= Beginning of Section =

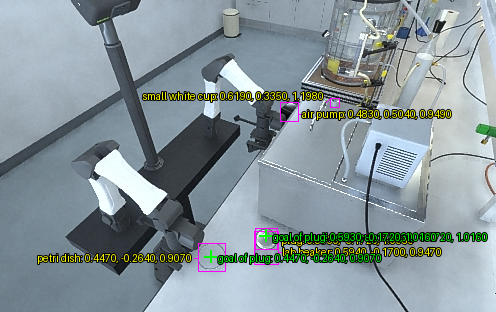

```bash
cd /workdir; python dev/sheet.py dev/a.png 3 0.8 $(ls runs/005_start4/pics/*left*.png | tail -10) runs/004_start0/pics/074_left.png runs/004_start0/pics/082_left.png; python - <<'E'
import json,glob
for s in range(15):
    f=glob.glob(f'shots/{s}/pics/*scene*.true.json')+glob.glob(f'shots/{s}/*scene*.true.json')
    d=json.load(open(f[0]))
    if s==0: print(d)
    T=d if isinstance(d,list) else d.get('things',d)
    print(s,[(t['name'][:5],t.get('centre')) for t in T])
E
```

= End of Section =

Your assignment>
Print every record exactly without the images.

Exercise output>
```bash
cd /workdir; python dev/sheet.py dev/a.png 3 0.8 $(ls runs/005_start4/pics/*left*.png | tail -10) runs/004_start0/pics/074_left.png runs/004_start0/pics/082_left.png; python - <<'E'
import json,glob
for s in range(15):
    f=glob.glob(f'shots/{s}/pics/*scene*.true.json')+glob.glob(f'shots/{s}/*scene*.true.json')
    d=json.load(open(f[0]))
    if s==0: print(d)
    T=d if isinstance(d,list) else d.get('things',d)
    print(s,[(t['name'][:5],t.get('centre')) for t in T])
E
```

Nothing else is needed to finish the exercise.